In the presence of art, we have the opportunity to see inside someone’s heart, mind, and soul and feel what they felt.

Artist Spotlight: Prentiss Taylor

Placeholder

Experience Meeting, Macedonia A.M.E., 1934, by Prentiss Taylor
Experience Meeting, Macedonia A.M.E., 1934

This summer a small exhibition of works by the fascinating American Scene lithographer, Prentiss Taylor, will be featured in Gallery H at the Gibbes. Born in Washington, D.C., Prentiss Taylor (1907–1991) began his art studies at the Corcoran Gallery of Art, followed by painting classes under Charles Hawthorne in Provincetown, Massachusetts, and training at the Art Students League in New York. In 1931, Taylor joined a lithography class at the League and quickly discovered great satisfaction working in this graphic medium, later recalling, “with the first magic feeling of the crayon on the fine grain of the stone, I knew that I was at home in lithography.”* He produced 142 lithographs over the course of his career.

Carpet Bagger's Grandeur, Sullivan's Island, 1937, by Prentiss Taylor
Carpet Bagger’s Grandeur, Sullivan’s Island, 1937

In addition to his interest in the visual arts, Taylor interacted and collaborated with many writers and musicians. His time in New York during the late 1920s and early 1930s coincided with the emergence of the Harlem Renaissance and Taylor was one of a few white artists active in this literary and artistic movement. Among his close friends and collaborators during this period were photographer and writer Carl Van Vecthen, and poet Langston Hughes.

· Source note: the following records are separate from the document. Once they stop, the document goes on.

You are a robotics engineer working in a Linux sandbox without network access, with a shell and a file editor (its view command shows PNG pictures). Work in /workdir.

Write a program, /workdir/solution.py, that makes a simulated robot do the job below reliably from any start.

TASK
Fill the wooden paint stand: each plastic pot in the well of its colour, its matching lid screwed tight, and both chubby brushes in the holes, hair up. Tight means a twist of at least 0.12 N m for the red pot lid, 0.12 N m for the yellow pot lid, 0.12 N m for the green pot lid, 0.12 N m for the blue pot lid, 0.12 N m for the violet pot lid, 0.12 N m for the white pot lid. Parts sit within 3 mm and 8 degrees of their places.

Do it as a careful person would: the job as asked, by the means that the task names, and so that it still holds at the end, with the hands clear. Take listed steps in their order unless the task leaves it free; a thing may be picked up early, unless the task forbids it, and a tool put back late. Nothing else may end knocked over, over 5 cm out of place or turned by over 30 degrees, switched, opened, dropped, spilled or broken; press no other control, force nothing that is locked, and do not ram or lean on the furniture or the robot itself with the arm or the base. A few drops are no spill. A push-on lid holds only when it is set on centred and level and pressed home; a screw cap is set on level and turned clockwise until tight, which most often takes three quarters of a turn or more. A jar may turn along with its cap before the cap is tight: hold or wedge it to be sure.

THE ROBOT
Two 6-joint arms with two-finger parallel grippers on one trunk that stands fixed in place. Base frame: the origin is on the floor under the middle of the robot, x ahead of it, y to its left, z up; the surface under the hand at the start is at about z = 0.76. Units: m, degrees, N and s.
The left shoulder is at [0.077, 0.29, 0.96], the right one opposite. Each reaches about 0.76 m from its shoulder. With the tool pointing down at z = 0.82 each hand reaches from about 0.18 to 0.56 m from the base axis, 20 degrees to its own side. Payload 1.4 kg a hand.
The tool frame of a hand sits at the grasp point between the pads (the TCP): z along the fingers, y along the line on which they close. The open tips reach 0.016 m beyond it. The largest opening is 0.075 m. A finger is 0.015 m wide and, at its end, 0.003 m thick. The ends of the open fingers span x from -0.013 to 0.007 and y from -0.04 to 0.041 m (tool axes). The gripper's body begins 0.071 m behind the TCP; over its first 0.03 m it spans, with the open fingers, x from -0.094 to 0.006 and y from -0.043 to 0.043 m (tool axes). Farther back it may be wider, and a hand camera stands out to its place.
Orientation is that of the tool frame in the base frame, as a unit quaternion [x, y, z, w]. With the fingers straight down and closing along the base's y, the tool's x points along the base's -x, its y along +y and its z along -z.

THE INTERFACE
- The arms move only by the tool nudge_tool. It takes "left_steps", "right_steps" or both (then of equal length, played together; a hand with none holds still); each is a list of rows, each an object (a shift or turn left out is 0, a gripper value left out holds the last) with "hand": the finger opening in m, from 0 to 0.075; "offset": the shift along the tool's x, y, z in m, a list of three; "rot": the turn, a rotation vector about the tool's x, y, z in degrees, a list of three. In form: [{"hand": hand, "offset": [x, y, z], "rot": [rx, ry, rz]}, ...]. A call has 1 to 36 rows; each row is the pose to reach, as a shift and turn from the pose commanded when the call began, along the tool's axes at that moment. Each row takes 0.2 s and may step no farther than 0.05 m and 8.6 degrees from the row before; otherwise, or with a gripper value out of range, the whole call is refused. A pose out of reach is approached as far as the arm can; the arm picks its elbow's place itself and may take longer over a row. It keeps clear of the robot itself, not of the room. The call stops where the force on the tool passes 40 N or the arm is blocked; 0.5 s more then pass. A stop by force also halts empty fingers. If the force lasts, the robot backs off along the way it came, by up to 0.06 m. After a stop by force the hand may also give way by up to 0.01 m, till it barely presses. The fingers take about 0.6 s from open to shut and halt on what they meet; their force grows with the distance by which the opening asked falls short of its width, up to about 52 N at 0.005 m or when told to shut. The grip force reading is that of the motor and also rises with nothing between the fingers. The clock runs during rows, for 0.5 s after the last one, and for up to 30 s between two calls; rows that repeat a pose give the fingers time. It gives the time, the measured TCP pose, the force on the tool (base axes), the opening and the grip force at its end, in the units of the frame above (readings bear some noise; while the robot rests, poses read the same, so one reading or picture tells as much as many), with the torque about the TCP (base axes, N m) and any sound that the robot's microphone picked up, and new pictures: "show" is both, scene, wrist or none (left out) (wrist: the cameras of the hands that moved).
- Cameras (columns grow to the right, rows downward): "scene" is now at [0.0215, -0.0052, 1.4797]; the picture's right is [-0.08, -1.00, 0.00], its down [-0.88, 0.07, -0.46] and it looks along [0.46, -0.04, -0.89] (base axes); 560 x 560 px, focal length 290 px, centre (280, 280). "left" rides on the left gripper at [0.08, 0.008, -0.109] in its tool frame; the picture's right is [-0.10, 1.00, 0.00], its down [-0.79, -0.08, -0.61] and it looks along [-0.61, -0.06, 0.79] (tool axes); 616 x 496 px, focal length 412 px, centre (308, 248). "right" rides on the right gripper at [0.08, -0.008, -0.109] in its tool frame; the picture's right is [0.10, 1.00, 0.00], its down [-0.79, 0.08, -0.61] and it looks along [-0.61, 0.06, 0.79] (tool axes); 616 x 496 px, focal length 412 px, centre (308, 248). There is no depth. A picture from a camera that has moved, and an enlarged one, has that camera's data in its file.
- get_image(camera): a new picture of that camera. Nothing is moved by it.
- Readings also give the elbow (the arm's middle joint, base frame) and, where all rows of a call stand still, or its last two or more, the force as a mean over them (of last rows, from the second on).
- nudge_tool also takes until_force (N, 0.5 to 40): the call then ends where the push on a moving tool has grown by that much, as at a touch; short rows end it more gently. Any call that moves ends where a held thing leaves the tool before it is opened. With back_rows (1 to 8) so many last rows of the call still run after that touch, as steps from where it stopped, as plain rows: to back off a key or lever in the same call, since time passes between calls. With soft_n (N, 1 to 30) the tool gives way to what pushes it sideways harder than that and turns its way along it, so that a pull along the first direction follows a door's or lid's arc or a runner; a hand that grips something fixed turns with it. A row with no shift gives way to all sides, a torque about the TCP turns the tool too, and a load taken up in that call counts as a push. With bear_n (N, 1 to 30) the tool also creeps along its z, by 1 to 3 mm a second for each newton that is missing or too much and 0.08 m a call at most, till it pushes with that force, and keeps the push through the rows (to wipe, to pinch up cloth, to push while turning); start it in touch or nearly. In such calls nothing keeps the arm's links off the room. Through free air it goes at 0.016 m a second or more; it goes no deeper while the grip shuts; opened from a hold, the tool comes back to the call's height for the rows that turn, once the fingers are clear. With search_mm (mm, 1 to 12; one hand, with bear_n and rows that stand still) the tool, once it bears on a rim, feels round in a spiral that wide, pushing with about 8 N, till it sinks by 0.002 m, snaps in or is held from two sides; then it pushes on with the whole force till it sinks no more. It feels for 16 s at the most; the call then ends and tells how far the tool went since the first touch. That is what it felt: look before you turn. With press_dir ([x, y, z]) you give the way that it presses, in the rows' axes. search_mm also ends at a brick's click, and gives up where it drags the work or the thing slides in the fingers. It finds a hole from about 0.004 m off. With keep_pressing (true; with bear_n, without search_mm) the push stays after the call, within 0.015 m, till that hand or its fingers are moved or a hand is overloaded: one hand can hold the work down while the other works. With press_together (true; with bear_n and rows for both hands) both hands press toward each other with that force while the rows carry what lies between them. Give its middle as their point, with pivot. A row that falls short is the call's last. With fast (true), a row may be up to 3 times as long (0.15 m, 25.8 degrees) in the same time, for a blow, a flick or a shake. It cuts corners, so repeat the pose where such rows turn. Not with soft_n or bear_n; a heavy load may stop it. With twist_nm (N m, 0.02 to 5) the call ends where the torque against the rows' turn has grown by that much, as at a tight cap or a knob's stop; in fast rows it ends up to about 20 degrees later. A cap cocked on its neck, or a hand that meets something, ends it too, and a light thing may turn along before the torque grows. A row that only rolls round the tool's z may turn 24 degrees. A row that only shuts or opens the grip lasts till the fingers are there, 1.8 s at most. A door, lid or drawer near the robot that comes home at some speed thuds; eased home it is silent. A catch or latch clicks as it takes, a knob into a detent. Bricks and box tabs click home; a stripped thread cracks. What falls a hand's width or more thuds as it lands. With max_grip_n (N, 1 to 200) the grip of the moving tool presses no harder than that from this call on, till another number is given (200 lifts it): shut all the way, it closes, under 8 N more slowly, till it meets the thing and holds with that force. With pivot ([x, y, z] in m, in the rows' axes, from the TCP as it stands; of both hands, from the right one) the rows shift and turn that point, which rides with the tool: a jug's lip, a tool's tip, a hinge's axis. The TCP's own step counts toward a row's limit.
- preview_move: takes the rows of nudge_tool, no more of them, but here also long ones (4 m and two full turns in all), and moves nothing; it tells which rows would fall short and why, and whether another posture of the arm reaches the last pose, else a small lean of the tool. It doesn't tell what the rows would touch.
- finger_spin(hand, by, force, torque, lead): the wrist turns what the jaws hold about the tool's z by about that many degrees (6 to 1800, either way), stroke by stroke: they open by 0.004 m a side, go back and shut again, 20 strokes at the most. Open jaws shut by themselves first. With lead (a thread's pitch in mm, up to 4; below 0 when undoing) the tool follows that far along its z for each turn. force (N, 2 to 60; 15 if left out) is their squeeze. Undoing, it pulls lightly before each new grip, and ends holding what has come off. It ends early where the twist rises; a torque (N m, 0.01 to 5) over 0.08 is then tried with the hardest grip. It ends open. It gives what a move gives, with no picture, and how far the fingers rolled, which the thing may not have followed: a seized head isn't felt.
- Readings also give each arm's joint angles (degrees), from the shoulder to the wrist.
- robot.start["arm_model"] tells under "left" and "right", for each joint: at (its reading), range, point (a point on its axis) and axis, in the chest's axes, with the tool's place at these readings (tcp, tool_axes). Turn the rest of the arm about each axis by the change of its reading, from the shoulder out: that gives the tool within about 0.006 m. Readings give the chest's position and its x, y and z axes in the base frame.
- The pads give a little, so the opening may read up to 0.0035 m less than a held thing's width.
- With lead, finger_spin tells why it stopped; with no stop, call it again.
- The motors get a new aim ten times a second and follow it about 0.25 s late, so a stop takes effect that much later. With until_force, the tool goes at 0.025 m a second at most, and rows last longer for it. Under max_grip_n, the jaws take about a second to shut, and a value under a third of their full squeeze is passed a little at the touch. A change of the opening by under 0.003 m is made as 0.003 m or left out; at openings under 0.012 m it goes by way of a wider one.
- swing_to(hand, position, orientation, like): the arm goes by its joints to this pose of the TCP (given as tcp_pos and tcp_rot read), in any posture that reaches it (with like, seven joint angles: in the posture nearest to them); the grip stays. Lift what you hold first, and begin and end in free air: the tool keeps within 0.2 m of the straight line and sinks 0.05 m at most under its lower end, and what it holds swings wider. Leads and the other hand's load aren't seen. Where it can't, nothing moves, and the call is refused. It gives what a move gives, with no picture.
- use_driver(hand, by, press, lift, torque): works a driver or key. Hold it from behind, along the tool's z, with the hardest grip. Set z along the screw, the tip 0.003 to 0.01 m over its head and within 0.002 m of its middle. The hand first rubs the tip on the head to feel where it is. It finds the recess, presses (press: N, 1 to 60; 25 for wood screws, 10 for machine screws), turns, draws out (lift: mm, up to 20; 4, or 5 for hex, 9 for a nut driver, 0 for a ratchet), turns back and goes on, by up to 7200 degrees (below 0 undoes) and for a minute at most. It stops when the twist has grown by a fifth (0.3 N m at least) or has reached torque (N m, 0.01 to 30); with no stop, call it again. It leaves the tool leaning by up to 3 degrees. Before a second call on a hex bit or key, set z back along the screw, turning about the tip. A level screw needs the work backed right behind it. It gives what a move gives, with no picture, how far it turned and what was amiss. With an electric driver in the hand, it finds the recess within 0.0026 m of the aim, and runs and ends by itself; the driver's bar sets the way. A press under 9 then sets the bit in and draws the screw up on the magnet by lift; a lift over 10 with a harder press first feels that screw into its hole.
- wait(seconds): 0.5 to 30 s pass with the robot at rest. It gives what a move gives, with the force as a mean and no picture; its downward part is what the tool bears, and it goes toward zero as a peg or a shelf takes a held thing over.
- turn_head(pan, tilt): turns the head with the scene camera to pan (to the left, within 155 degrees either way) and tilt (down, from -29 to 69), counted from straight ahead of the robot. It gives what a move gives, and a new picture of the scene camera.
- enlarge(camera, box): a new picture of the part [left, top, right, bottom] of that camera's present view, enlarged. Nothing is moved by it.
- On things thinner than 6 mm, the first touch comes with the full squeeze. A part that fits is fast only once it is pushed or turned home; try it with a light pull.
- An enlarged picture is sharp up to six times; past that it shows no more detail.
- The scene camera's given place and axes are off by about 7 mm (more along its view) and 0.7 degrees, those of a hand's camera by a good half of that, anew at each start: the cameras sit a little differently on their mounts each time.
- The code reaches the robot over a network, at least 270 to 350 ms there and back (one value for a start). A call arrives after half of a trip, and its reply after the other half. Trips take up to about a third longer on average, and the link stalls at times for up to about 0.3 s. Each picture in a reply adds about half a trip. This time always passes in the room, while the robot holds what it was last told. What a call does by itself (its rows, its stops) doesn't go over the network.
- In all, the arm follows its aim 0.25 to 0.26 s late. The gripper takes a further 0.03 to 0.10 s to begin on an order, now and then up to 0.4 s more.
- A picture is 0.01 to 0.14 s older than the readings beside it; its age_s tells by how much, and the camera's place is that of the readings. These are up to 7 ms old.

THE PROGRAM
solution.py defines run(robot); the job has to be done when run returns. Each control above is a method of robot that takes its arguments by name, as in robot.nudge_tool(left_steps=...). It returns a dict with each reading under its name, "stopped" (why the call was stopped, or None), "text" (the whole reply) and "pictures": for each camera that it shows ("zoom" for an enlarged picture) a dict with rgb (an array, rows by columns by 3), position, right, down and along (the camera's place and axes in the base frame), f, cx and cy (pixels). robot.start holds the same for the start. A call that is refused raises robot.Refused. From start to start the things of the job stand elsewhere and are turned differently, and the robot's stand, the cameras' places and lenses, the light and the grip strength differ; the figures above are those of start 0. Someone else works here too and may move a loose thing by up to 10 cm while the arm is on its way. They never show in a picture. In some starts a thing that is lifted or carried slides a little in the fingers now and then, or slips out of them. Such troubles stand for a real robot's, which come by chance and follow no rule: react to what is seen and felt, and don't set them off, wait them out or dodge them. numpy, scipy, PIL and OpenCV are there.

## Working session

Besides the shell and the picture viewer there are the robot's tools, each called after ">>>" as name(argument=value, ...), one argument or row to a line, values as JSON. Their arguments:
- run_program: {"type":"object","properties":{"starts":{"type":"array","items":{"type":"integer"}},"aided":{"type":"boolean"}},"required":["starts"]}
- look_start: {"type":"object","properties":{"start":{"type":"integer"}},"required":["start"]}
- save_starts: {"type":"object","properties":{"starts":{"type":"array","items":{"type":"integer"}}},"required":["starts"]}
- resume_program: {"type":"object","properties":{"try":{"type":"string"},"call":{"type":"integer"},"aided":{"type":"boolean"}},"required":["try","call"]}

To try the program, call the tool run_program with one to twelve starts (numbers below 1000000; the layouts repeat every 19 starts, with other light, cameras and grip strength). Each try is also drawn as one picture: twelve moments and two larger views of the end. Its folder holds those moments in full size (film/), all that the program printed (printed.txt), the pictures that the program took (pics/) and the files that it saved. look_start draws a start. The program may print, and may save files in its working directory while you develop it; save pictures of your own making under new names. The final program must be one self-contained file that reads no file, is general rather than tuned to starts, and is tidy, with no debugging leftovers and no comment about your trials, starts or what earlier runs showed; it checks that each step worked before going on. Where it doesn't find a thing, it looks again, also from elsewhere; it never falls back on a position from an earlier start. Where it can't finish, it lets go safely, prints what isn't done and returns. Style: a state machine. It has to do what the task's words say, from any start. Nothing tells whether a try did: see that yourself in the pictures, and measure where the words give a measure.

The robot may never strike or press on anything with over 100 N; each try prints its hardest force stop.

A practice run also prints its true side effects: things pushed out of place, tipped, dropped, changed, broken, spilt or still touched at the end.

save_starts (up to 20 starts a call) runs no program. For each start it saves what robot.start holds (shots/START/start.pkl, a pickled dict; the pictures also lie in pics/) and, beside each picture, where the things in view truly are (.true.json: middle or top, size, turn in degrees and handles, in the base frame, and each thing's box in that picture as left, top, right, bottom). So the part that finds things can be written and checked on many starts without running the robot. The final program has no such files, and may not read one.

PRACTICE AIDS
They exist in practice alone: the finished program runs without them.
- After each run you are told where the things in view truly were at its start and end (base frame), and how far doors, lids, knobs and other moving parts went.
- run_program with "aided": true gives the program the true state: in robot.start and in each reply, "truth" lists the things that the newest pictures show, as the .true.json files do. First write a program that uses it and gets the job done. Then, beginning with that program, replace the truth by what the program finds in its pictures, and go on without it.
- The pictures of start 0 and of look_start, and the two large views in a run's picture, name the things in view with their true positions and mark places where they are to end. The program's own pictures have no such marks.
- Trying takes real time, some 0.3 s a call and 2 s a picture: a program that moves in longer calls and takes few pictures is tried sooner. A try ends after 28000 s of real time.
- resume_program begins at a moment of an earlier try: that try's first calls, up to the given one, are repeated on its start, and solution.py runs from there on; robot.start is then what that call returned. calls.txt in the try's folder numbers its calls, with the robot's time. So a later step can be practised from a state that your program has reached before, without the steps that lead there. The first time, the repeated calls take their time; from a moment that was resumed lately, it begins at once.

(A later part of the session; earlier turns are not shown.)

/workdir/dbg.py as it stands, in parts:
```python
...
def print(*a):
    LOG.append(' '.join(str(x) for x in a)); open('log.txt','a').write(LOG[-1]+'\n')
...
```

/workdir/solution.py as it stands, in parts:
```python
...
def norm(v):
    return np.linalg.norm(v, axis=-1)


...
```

Charleston Battery, 1934, by Prentiss Taylor   Prentiss Taylor, 1933, by Carl Van Vecthen
Charleston Battery, 1934                                     Prentiss Taylor, 1933, by Carl Van Vecthen

At age twenty, Taylor met Charleston novelist, Josephine Pinckney, at the MacDowell artists’ colony in Peterborough, New Hampshire. Their ensuing friendship prompted Taylor to visit Charleston in 1933; “I arrived on the Clyde-Mallory Line Steamer about the end of May 1933…I was lent the Pink House on Chalmers Street & I was able to stay until Labor Day. I spent most of my time sketching, up one side of the street & down the other.” Taylor returned to the city in 1934 under the auspices of the Public Works of Art Project (PWAP) a predecessor to the Work Progress Administration’s Federal Art Project. He executed numerous prints and several watercolors of Charleston and the surrounding Lowcountry—some for the PWAP and some for himself. He maintained close ties to the city for the remainder of his life.

This exhibition featuring several of Taylors lithographs and watercolors of Charleston will be on view until September 1, 2012.

Sara Arnold, curator of collections, Gibbes Museum of Art

*Prentiss Taylor to Gwen Davis, June 1, 1981, Artists Files, Prentiss Taylor, Gibbes Museum of Art.